Я встретился с беспощадным взглядом басиста и огляделся. Кругом полно народу. Я понял, как чувствовал себя Кастер на холме у Литтл Бигхорна.
- Мне стоит крикнуть словечко, - пригрозил Туте.
- Можешь не утруждать свою глотку, Туте.
Я бросил окурок на пол танцплощадки, придавил его каблуком и вышел прочь.
Моя машина по-прежнему стояла напротив Седьмой и, подождав смены сигнала светофора, я направился к ней. Компания на углу уже исчезла и их место занимала тощая смуглая женщина в потасканной лисьей горжетке. Она покачивалась взад-вперед на высоких каблуках, к чему-то жадно принюхиваясь, словно заядлая марафетчица после трехдневной непрерывной "подзарядки".
- Гульнем, мистер? - спросила она, когда я проходил мимо. - Гульнем?
- Не сегодня, - сказал я.
Сев за руль, я закурил очередную сигарету. Тощая следила за мной еще пару минут, а затем, пошатываясь, пошла прочь. Было около одиннадцати.
К полуночи у меня кончилось курево. Я прикинул, что Туте не сорвется из клуба раньше, чем отработает. Времени было навалом. Я прошел полтора квартала вверх по Седьмой в ночную лавку и купил две пачки "Лаки" и пинту "Эрли Таймс". На обратном пути я пересек авеню и на минуту задержался у "Красного петуха". Внутри гремело характерное для Тутса попурри из музыки дешевого салуна и Бетховена.
Ночь была холодной, и я то и дело заводил мотор, прогоняя озноб. Лучше не нагревать салон, иначе легко заснуть. Без четверти четыре, когда закончилось последнее отделение, пепельница на приборной доске была полна, а бутылка "Эрли Таймс" пуста. Я чувствовал себя прекрасно.
Туте вышел из клуба за пять минут до его закрытия. Застегивая свое тяжелое пальто, он попрощался с гитаристом. Проходящее мимо такси резко затормозило на его пронзительный, в два пальца свист. Я включил зажигание и завел "шеви".

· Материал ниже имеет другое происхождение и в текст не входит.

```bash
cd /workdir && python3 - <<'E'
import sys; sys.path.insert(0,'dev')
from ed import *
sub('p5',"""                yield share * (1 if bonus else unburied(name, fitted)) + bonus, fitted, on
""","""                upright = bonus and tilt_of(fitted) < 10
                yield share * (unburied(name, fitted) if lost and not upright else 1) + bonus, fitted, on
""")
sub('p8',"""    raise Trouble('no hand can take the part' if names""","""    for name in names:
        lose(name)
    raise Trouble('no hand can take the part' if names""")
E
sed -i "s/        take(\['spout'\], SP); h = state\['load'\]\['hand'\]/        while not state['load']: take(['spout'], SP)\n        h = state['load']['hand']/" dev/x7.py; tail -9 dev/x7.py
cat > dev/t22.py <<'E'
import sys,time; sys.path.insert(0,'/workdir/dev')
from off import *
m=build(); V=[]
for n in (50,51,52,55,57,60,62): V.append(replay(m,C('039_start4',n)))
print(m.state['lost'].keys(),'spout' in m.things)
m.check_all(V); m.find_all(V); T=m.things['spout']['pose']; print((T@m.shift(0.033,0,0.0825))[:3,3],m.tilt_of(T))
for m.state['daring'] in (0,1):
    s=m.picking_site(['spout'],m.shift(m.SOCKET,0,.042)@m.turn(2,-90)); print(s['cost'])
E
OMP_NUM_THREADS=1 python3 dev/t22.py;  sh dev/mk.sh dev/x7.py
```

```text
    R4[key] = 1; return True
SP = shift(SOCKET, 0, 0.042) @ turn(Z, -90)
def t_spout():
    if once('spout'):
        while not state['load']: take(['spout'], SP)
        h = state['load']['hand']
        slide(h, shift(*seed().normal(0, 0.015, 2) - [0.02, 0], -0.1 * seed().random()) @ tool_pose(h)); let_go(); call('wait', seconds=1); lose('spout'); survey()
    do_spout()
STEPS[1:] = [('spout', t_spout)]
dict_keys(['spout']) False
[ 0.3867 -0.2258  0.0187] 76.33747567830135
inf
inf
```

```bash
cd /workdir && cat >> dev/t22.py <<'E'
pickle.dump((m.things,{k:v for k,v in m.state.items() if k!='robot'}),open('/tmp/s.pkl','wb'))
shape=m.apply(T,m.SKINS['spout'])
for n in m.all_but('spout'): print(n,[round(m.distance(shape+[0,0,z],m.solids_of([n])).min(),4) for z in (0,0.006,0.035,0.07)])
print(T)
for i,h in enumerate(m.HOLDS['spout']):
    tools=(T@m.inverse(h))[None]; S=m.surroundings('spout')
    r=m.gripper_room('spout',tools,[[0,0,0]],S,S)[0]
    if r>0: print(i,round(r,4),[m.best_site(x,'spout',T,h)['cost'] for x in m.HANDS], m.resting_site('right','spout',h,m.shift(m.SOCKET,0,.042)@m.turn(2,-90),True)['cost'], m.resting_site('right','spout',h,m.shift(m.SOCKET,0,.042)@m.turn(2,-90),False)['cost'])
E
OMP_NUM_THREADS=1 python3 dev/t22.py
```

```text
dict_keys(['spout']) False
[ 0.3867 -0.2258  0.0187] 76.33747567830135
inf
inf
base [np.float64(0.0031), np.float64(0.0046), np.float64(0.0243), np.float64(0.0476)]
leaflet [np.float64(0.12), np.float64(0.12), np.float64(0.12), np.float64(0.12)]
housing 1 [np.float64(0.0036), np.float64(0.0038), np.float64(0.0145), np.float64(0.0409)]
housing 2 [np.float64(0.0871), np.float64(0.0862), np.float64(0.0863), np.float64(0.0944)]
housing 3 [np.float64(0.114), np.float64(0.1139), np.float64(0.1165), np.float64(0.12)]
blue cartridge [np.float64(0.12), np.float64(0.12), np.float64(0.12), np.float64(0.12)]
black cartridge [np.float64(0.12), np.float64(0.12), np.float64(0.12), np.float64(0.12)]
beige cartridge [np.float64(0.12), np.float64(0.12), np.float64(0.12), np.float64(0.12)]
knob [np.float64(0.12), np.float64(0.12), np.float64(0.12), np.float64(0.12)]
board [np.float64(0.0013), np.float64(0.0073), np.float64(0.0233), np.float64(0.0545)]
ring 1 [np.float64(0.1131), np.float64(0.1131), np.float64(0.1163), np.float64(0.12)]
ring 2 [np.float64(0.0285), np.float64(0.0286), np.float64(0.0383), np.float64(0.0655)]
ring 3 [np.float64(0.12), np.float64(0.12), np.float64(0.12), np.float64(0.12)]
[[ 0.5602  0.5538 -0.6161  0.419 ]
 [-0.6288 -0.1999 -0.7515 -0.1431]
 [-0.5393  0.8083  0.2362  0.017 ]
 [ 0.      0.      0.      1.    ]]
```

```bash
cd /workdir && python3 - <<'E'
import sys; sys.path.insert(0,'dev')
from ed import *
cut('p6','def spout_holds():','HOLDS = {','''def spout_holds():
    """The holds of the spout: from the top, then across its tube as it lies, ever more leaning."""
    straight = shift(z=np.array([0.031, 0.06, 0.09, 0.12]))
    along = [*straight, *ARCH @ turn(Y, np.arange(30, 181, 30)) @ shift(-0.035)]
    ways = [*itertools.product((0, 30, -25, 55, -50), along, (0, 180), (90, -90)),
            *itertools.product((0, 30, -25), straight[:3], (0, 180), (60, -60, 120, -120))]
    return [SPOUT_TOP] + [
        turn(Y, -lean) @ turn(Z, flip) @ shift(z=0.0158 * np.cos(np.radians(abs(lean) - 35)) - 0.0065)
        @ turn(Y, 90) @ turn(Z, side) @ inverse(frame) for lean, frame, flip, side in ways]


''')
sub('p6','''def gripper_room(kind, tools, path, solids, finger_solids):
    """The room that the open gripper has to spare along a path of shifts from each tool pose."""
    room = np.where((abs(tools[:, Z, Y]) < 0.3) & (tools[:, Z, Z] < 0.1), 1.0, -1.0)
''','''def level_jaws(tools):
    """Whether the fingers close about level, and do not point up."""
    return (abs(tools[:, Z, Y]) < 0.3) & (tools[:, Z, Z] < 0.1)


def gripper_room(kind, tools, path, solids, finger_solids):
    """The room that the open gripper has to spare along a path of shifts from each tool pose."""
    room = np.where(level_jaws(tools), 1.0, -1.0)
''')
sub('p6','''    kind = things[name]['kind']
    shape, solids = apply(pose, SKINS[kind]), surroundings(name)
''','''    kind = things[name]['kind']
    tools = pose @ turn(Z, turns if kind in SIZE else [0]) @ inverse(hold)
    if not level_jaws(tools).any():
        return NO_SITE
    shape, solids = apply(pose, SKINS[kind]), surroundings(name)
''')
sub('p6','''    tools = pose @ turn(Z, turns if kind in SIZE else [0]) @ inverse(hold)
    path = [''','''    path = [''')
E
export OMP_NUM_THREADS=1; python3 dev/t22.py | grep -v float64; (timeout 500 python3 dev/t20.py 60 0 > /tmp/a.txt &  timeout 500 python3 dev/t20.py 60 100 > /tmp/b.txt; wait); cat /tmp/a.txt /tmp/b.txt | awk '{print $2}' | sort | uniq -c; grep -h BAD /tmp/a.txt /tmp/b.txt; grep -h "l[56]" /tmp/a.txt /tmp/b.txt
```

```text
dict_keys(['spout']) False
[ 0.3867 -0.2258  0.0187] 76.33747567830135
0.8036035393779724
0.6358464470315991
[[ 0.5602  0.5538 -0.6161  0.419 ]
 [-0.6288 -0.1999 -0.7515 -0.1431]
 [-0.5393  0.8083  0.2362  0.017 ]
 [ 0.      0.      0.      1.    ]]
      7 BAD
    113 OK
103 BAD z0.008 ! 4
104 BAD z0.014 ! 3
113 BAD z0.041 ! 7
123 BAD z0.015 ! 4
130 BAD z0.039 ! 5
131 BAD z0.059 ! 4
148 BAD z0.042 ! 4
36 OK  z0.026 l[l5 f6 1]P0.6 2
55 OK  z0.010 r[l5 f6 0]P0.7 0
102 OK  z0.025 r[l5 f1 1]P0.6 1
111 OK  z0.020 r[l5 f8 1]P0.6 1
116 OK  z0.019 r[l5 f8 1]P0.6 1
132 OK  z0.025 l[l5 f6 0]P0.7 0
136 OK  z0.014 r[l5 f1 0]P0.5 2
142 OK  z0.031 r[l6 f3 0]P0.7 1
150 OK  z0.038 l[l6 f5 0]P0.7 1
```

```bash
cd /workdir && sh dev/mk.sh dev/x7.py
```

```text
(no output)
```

Движение было редким, и мне захотелось дать им форы пару кварталов, поэтому я, не включая фар, следил в заднее зеркальце за тем, как такси разворачивается на 138-й улице и направляется назад по Седьмой в направлении ко мне. Я отпустил их вперед, затем включил фары и отъехал от тротуара.
Я преследовал такси до 152-й, где оно свернуло налево. Посреди квартала такси остановилось у одного из Гарлемских "риверхаусов". Я проехал дальше до Мэйком-плейс, свернув к центру и, обогнув жилой микрорайон, вырулил обратно на Седьмую. Почти на углу, перед открытой дверью, я увидел такси. На заднем сиденье никого не было. Туте взбегал вверх по лестнице, очевидно, спеша избавиться от куриной лапы. Я выключил передний свет и встал бок о бок рядом с припаркованной у тротуара машины таким образом, чтобы видеть такси. Довольно быстро Туте вернулся. Он нес на плече красную клетчатую сумку из брезента для кегельбанных шаров.
У Мэйком-плейс такси свернуло налево и продолжало двигаться к центру от Восьмой-авеню. Я держался в трех кварталах позади, не упуская его из виду всю дорогу до Фредерик Дуглас-серкл, где машина свернула на восток по 110-й и прошла вдоль северной стены Центрального парка до того места, где Сент-Николас и Ленокс-авеню начинают расходиться. Проезжая мимо, я увидел Тутса, держащего в руках бумажник в ожиданий сдачи.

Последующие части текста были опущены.